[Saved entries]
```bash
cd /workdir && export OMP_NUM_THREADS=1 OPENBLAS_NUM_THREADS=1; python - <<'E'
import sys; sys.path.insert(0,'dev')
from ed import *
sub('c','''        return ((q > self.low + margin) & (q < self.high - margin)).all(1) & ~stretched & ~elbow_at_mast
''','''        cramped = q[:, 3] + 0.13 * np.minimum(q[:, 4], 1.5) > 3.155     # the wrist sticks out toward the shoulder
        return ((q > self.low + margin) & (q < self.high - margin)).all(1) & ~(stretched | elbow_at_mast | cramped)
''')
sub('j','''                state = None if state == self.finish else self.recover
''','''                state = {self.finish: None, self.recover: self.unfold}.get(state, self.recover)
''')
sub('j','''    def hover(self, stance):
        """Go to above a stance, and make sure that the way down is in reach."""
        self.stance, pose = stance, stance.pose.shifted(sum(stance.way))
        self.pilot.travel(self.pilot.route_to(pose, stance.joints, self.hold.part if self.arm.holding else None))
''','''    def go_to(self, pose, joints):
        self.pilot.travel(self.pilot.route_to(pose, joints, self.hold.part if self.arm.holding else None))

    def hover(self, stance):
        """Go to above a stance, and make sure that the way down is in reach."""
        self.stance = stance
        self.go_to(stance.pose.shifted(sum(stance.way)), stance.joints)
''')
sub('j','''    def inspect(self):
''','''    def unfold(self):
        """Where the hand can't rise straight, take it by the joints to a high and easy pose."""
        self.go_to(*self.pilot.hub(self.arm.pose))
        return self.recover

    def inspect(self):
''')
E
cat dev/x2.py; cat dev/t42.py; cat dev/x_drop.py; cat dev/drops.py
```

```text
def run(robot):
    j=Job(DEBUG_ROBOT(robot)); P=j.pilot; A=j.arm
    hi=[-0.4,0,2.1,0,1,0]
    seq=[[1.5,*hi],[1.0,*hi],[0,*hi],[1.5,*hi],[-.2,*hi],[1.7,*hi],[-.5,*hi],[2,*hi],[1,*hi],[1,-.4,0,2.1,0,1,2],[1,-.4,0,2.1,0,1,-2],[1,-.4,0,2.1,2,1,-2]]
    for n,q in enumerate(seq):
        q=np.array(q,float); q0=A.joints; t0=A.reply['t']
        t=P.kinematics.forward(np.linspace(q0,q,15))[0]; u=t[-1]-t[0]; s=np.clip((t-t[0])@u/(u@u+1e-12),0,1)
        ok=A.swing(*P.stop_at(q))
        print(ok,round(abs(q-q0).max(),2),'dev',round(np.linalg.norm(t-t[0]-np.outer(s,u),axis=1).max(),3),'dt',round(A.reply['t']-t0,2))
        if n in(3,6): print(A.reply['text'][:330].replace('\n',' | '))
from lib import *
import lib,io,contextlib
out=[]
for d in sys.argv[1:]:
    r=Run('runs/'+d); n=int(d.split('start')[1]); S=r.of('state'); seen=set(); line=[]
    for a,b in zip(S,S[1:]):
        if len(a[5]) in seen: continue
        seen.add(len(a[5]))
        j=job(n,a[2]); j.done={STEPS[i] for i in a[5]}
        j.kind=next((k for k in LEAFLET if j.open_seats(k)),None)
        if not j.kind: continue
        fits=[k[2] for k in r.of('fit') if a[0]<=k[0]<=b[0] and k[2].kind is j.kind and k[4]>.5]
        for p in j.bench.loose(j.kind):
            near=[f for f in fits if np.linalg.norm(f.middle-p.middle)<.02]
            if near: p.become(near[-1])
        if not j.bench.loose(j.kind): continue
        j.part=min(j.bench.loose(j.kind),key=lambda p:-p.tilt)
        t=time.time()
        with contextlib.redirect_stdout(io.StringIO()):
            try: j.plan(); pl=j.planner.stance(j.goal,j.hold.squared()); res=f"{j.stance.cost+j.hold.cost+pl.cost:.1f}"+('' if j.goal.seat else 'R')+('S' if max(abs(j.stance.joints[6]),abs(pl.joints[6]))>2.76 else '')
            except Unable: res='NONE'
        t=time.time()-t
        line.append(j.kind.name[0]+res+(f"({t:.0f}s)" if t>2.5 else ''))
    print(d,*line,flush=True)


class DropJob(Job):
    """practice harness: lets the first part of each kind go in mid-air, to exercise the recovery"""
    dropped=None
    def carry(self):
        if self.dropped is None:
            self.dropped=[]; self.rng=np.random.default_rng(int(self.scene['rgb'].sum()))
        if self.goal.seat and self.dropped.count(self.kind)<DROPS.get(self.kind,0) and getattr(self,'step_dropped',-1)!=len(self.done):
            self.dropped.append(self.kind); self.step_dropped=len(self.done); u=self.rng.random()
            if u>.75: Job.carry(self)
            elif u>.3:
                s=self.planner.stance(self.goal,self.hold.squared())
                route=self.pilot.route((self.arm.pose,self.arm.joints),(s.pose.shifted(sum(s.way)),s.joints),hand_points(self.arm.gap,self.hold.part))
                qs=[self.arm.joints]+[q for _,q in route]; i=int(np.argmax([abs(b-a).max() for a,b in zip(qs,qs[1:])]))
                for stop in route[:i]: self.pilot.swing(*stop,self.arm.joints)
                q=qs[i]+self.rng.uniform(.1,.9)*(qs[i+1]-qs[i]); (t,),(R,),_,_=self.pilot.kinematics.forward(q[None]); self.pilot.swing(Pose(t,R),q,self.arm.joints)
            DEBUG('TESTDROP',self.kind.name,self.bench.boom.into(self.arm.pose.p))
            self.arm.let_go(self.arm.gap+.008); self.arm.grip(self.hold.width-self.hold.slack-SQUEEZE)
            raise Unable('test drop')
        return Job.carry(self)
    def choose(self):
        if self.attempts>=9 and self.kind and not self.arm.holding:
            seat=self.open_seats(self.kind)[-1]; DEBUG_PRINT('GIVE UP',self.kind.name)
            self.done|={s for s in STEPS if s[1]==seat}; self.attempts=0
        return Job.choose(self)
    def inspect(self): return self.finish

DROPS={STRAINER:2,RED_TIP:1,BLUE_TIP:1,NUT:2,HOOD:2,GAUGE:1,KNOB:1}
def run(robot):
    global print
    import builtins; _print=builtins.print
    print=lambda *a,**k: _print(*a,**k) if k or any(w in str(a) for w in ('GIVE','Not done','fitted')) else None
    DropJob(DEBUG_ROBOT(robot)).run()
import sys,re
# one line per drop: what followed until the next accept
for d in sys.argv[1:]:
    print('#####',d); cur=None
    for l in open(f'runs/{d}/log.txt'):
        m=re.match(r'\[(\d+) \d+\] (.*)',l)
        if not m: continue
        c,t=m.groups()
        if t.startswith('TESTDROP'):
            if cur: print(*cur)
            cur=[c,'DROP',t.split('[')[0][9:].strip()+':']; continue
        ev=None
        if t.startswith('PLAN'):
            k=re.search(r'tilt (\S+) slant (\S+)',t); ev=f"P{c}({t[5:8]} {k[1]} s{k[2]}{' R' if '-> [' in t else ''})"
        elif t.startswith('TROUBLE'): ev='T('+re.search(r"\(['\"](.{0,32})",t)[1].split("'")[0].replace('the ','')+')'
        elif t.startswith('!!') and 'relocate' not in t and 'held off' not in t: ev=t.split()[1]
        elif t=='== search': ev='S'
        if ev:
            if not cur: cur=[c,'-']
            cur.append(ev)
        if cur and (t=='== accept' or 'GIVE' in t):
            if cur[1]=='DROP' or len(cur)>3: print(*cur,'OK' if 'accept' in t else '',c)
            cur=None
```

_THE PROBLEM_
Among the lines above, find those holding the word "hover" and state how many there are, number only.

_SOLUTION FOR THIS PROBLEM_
2